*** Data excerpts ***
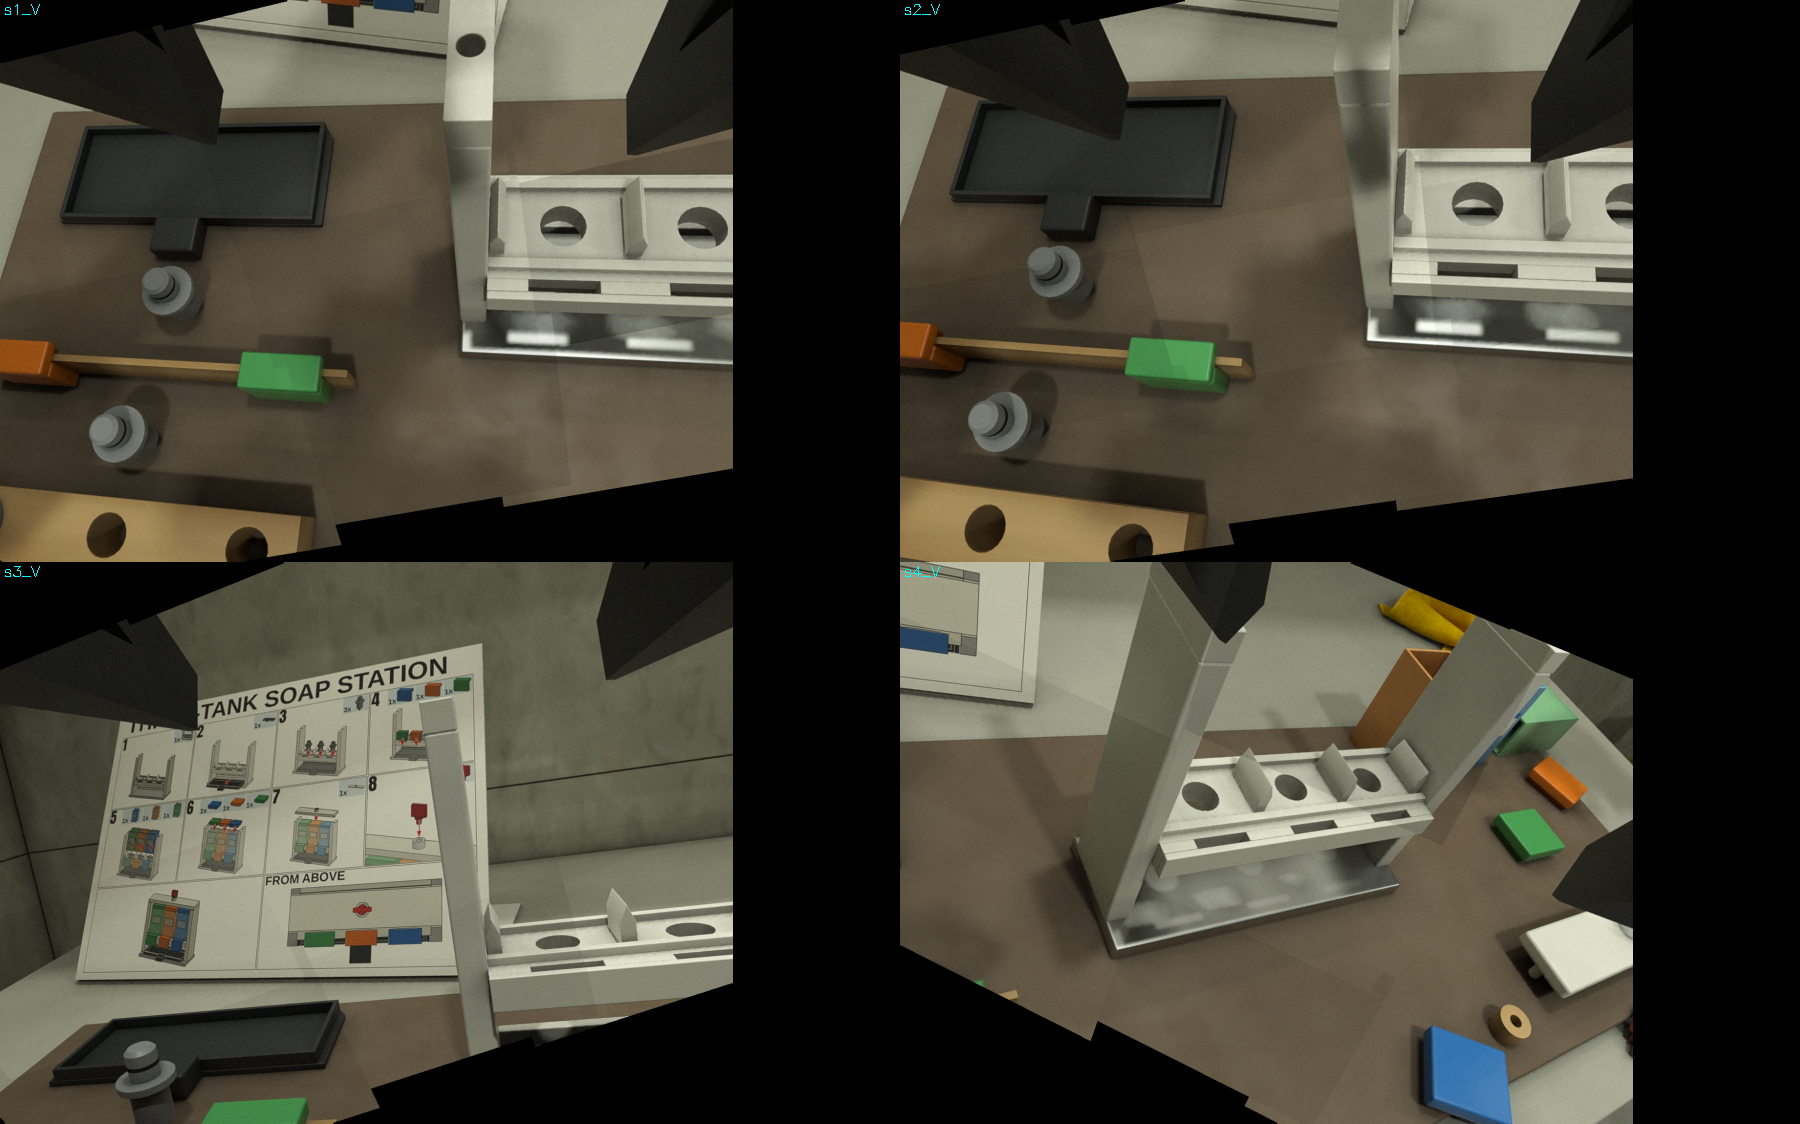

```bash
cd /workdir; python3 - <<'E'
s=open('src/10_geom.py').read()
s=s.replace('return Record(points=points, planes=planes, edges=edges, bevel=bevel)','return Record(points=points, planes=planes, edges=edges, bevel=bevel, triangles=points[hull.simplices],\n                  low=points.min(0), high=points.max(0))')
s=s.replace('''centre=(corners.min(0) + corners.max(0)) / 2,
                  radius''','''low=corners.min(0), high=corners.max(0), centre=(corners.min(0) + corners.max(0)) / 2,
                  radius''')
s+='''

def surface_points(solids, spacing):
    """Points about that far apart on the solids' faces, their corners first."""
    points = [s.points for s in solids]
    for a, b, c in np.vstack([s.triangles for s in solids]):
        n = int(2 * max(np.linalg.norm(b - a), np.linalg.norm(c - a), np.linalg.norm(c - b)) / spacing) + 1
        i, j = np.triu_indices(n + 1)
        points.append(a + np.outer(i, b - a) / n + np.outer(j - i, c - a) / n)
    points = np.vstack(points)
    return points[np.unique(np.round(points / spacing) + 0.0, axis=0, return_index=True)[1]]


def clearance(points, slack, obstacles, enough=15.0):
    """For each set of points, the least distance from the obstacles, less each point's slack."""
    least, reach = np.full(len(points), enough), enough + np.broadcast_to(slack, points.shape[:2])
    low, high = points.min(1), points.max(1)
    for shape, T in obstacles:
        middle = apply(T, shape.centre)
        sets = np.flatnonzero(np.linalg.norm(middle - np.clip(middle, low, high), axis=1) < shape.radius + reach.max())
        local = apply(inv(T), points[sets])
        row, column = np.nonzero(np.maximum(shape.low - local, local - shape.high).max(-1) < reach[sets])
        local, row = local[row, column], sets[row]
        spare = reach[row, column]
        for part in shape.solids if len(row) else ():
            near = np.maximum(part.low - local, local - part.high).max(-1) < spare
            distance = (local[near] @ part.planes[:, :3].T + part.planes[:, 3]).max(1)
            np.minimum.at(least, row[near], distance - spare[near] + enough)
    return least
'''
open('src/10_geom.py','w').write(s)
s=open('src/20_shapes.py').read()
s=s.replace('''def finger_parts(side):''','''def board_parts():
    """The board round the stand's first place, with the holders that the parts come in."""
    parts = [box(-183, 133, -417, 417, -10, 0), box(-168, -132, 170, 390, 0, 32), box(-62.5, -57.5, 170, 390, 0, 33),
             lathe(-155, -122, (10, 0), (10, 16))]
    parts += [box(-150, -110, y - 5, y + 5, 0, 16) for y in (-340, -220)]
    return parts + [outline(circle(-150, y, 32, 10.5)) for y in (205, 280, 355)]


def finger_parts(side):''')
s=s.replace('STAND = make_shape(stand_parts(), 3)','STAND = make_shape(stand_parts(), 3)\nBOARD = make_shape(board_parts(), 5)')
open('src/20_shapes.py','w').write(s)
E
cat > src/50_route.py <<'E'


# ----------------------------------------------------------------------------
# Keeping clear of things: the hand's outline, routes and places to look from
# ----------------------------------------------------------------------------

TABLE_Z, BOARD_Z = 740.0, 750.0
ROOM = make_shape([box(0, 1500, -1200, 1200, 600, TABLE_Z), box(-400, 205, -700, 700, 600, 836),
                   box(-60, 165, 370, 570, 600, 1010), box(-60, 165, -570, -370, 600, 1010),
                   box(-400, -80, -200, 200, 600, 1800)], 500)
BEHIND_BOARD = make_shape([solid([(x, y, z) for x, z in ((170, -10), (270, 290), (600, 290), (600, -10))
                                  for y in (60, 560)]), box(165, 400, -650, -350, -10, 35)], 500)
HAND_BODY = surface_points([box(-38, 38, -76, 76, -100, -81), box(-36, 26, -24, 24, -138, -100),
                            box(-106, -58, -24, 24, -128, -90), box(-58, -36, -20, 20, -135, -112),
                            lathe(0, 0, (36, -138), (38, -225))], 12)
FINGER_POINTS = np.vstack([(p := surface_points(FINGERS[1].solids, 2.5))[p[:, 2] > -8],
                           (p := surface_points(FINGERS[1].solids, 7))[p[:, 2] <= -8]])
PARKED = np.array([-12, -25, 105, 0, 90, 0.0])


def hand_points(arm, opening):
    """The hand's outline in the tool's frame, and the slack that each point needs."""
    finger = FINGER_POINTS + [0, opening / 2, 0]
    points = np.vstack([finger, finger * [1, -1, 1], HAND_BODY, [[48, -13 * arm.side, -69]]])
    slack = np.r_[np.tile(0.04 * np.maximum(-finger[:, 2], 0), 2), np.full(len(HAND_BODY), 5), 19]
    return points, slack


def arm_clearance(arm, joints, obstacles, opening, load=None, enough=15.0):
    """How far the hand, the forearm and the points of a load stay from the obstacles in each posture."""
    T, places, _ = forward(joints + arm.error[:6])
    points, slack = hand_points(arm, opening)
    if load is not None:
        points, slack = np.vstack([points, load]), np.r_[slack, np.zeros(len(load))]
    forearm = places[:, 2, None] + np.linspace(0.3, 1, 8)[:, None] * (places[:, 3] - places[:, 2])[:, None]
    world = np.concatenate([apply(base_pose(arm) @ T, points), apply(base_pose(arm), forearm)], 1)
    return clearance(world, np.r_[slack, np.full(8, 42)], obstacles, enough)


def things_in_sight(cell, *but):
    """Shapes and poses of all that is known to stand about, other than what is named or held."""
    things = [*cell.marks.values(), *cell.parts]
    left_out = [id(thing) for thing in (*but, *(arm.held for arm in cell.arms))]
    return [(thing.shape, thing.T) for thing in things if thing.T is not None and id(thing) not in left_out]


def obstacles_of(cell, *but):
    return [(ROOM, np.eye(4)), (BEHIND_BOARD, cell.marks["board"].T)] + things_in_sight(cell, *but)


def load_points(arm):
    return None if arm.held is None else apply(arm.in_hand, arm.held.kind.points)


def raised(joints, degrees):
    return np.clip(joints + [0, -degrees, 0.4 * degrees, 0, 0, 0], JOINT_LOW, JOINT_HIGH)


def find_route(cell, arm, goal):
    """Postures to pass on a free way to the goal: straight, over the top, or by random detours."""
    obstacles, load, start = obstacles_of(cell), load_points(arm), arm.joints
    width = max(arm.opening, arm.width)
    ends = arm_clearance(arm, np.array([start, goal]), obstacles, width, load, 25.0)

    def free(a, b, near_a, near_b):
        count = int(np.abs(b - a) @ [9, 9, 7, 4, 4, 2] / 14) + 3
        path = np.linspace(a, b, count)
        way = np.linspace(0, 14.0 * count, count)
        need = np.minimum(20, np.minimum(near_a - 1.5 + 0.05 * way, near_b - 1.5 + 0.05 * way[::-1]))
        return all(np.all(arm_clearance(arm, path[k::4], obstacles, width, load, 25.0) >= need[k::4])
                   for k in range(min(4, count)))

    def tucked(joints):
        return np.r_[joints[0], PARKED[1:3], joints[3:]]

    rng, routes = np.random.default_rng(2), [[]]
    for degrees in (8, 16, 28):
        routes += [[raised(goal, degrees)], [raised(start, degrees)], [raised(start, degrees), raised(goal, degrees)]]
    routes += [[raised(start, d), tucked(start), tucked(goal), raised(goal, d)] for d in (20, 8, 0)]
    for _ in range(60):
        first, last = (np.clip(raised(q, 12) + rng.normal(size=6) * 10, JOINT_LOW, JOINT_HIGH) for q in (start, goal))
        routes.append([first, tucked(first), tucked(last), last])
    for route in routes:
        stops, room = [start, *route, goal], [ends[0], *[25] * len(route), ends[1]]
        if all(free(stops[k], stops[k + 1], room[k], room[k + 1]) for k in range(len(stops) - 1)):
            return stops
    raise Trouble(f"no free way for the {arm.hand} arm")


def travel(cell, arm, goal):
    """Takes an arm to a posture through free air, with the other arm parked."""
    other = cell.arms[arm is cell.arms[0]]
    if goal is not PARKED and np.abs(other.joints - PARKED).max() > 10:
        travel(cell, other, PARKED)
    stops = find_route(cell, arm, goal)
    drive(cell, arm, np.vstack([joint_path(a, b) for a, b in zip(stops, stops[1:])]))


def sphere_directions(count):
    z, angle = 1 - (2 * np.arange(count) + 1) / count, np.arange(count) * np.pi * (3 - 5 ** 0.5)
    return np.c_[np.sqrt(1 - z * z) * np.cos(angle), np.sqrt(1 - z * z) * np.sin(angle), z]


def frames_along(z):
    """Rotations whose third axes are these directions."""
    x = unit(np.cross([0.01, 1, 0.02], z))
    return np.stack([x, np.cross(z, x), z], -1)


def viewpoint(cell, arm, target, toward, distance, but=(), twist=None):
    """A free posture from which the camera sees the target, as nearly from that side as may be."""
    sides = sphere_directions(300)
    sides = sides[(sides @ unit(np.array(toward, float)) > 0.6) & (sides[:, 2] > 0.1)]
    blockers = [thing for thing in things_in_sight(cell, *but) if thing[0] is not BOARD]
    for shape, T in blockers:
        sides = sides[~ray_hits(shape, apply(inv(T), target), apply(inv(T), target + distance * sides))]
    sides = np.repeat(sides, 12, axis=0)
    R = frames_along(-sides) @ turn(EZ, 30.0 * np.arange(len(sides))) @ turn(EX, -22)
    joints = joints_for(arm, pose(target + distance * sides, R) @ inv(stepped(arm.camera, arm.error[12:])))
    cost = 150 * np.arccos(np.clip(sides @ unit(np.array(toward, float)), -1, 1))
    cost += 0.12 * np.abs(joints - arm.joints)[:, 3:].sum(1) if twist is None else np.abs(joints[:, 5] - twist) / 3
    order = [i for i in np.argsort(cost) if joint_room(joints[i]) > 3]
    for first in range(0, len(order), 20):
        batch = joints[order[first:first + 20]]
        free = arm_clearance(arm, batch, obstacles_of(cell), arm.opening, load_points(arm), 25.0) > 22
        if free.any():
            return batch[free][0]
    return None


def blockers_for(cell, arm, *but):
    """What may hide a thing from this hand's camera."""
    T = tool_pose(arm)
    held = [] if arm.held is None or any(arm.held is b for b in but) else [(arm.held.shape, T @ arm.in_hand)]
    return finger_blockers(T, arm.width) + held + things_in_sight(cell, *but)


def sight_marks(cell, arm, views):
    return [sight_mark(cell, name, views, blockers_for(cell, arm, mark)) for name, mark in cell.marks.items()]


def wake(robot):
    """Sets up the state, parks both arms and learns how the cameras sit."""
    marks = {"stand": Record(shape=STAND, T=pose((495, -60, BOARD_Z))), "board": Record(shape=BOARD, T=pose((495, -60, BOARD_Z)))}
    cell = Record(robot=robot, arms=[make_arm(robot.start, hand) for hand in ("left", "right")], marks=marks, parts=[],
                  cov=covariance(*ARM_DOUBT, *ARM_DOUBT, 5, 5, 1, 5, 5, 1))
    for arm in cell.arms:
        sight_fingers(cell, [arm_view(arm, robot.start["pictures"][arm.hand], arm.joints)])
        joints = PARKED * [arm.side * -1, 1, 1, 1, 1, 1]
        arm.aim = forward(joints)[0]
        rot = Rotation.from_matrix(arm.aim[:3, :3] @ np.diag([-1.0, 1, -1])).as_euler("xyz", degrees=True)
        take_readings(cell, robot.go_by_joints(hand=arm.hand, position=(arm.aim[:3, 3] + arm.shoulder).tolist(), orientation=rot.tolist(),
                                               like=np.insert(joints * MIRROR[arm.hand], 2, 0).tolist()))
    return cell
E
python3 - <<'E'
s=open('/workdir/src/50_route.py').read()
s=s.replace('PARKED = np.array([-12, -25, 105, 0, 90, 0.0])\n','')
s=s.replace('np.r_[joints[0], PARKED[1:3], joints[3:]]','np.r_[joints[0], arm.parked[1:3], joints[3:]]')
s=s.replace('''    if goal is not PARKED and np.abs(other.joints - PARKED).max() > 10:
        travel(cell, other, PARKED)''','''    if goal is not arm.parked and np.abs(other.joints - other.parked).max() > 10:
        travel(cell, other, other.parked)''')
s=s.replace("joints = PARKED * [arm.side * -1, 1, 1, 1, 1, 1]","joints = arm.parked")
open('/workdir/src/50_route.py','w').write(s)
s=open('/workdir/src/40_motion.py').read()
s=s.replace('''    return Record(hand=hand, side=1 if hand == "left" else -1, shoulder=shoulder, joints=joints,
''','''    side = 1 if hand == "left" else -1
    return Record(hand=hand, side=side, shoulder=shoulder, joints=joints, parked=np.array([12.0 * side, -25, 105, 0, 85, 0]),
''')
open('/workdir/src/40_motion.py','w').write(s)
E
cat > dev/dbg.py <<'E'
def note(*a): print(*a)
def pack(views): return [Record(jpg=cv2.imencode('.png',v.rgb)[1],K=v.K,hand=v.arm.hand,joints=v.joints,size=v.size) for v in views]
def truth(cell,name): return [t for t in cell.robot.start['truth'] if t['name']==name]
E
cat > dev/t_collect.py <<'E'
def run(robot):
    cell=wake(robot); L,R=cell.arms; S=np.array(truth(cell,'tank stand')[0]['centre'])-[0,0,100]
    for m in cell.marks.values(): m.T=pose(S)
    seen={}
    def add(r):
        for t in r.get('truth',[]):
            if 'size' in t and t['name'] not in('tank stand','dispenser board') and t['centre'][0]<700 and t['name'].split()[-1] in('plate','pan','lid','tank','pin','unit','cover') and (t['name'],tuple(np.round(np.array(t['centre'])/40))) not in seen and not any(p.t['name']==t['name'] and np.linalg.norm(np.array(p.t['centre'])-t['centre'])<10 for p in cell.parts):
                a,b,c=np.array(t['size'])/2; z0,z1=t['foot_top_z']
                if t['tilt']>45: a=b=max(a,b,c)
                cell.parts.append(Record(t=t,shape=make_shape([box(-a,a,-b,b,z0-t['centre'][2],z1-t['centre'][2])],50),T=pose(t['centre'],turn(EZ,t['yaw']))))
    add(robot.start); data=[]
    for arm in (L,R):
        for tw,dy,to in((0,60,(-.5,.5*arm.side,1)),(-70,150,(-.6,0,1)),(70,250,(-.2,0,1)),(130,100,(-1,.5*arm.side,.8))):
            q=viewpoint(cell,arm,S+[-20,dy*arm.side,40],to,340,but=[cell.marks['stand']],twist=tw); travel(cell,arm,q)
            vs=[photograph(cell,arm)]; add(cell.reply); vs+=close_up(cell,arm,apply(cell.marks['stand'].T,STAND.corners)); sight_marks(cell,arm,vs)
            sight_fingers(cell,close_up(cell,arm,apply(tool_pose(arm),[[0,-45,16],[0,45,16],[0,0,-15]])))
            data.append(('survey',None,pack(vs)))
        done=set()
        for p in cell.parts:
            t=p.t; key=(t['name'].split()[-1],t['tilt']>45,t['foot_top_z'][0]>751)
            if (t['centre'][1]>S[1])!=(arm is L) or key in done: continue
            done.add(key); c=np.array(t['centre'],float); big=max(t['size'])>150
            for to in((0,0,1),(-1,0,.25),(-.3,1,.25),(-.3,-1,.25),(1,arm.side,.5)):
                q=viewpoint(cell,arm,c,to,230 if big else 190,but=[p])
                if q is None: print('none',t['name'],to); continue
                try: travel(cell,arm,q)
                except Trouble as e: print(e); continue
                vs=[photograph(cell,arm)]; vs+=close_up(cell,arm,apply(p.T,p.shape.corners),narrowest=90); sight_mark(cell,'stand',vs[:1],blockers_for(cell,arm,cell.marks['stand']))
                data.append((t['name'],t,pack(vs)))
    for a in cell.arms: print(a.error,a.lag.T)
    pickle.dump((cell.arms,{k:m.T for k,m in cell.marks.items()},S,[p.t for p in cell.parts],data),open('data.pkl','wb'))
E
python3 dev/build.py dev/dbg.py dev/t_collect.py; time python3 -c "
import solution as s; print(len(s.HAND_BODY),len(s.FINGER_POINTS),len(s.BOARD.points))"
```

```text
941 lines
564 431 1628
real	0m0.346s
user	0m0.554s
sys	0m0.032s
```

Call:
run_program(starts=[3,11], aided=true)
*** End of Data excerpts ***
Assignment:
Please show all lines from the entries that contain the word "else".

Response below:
        for part in shape.solids if len(row) else ():
    return None if arm.held is None else apply(arm.in_hand, arm.held.kind.points)
    cost += 0.12 * np.abs(joints - arm.joints)[:, 3:].sum(1) if twist is None else np.abs(joints[:, 5] - twist) / 3
    held = [] if arm.held is None or any(arm.held is b for b in but) else [(arm.held.shape, T @ arm.in_hand)]
s=s.replace('''    return Record(hand=hand, side=1 if hand == "left" else -1, shoulder=shoulder, joints=joints,
''','''    side = 1 if hand == "left" else -1
                q=viewpoint(cell,arm,c,to,230 if big else 190,but=[p])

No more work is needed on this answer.